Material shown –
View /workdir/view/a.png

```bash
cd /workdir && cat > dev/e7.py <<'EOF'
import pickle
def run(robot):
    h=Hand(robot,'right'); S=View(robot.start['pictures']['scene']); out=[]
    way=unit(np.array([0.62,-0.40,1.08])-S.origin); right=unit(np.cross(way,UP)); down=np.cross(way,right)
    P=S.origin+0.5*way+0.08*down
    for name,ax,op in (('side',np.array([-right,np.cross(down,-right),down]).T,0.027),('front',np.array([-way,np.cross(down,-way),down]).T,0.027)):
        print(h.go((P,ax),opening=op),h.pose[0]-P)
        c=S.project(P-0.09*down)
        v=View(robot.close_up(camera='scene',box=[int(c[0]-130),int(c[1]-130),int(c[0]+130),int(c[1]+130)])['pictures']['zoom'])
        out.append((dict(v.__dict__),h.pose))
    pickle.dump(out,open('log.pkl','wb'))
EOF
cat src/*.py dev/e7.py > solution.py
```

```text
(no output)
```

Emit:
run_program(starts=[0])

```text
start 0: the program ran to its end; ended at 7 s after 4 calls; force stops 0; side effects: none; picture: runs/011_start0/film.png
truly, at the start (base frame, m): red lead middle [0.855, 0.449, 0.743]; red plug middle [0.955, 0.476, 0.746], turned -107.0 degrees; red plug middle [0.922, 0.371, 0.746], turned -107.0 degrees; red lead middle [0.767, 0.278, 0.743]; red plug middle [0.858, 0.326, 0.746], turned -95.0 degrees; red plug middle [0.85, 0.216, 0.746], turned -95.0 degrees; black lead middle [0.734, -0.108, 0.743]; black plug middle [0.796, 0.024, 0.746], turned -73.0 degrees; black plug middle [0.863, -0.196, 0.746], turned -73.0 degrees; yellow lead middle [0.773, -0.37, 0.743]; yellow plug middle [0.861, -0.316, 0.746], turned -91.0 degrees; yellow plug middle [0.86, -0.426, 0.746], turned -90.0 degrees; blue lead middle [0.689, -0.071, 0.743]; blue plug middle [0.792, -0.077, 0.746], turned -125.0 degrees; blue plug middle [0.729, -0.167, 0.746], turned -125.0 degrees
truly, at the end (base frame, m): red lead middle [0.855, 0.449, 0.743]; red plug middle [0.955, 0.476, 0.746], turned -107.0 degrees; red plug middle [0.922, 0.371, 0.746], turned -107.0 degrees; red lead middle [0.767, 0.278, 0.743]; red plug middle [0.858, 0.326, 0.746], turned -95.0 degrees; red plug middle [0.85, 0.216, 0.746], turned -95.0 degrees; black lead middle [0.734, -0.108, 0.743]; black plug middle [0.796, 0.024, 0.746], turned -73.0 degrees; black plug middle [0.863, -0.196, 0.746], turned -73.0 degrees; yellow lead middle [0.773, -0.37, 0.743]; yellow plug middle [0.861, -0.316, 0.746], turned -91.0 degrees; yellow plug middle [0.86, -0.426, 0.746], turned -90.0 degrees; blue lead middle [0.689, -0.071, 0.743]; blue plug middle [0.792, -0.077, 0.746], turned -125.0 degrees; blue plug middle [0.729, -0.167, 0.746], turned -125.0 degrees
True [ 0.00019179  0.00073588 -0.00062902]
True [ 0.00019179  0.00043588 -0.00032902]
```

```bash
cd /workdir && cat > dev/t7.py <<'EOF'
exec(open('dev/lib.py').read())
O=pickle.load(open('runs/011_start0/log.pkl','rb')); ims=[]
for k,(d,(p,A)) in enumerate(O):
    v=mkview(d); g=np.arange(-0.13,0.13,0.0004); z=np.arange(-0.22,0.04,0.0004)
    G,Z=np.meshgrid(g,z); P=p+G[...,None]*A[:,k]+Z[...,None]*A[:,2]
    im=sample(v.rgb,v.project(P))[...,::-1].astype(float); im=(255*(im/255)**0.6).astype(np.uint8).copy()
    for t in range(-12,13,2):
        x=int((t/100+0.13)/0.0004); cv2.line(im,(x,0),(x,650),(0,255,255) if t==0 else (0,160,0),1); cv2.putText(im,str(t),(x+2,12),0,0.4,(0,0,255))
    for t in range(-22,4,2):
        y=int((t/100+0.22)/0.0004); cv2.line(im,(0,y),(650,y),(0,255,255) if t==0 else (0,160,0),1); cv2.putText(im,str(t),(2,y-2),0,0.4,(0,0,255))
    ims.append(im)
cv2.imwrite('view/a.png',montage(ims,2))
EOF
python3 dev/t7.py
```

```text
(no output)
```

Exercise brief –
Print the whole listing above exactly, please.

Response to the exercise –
View /workdir/view/a.png

```bash
cd /workdir && cat > dev/e7.py <<'EOF'
import pickle
def run(robot):
    h=Hand(robot,'right'); S=View(robot.start['pictures']['scene']); out=[]
    way=unit(np.array([0.62,-0.40,1.08])-S.origin); right=unit(np.cross(way,UP)); down=np.cross(way,right)
    P=S.origin+0.5*way+0.08*down
    for name,ax,op in (('side',np.array([-right,np.cross(down,-right),down]).T,0.027),('front',np.array([-way,np.cross(down,-way),down]).T,0.027)):
        print(h.go((P,ax),opening=op),h.pose[0]-P)
        c=S.project(P-0.09*down)
        v=View(robot.close_up(camera='scene',box=[int(c[0]-130),int(c[1]-130),int(c[0]+130),int(c[1]+130)])['pictures']['zoom'])
        out.append((dict(v.__dict__),h.pose))
    pickle.dump(out,open('log.pkl','wb'))
EOF
cat src/*.py dev/e7.py > solution.py
```

```text
(no output)
```

Emit:
run_program(starts=[0])

```text
start 0: the program ran to its end; ended at 7 s after 4 calls; force stops 0; side effects: none; picture: runs/011_start0/film.png
truly, at the start (base frame, m): red lead middle [0.855, 0.449, 0.743]; red plug middle [0.955, 0.476, 0.746], turned -107.0 degrees; red plug middle [0.922, 0.371, 0.746], turned -107.0 degrees; red lead middle [0.767, 0.278, 0.743]; red plug middle [0.858, 0.326, 0.746], turned -95.0 degrees; red plug middle [0.85, 0.216, 0.746], turned -95.0 degrees; black lead middle [0.734, -0.108, 0.743]; black plug middle [0.796, 0.024, 0.746], turned -73.0 degrees; black plug middle [0.863, -0.196, 0.746], turned -73.0 degrees; yellow lead middle [0.773, -0.37, 0.743]; yellow plug middle [0.861, -0.316, 0.746], turned -91.0 degrees; yellow plug middle [0.86, -0.426, 0.746], turned -90.0 degrees; blue lead middle [0.689, -0.071, 0.743]; blue plug middle [0.792, -0.077, 0.746], turned -125.0 degrees; blue plug middle [0.729, -0.167, 0.746], turned -125.0 degrees
truly, at the end (base frame, m): red lead middle [0.855, 0.449, 0.743]; red plug middle [0.955, 0.476, 0.746], turned -107.0 degrees; red plug middle [0.922, 0.371, 0.746], turned -107.0 degrees; red lead middle [0.767, 0.278, 0.743]; red plug middle [0.858, 0.326, 0.746], turned -95.0 degrees; red plug middle [0.85, 0.216, 0.746], turned -95.0 degrees; black lead middle [0.734, -0.108, 0.743]; black plug middle [0.796, 0.024, 0.746], turned -73.0 degrees; black plug middle [0.863, -0.196, 0.746], turned -73.0 degrees; yellow lead middle [0.773, -0.37, 0.743]; yellow plug middle [0.861, -0.316, 0.746], turned -91.0 degrees; yellow plug middle [0.86, -0.426, 0.746], turned -90.0 degrees; blue lead middle [0.689, -0.071, 0.743]; blue plug middle [0.792, -0.077, 0.746], turned -125.0 degrees; blue plug middle [0.729, -0.167, 0.746], turned -125.0 degrees
True [ 0.00019179  0.00073588 -0.00062902]
True [ 0.00019179  0.00043588 -0.00032902]
```

```bash
cd /workdir && cat > dev/t7.py <<'EOF'
exec(open('dev/lib.py').read())
O=pickle.load(open('runs/011_start0/log.pkl','rb')); ims=[]
for k,(d,(p,A)) in enumerate(O):
    v=mkview(d); g=np.arange(-0.13,0.13,0.0004); z=np.arange(-0.22,0.04,0.0004)
    G,Z=np.meshgrid(g,z); P=p+G[...,None]*A[:,k]+Z[...,None]*A[:,2]
    im=sample(v.rgb,v.project(P))[...,::-1].astype(float); im=(255*(im/255)**0.6).astype(np.uint8).copy()
    for t in range(-12,13,2):
        x=int((t/100+0.13)/0.0004); cv2.line(im,(x,0),(x,650),(0,255,255) if t==0 else (0,160,0),1); cv2.putText(im,str(t),(x+2,12),0,0.4,(0,0,255))
    for t in range(-22,4,2):
        y=int((t/100+0.22)/0.0004); cv2.line(im,(0,y),(650,y),(0,255,255) if t==0 else (0,160,0),1); cv2.putText(im,str(t),(2,y-2),0,0.4,(0,0,255))
    ims.append(im)
cv2.imwrite('view/a.png',montage(ims,2))
EOF
python3 dev/t7.py
```

```text
(no output)
```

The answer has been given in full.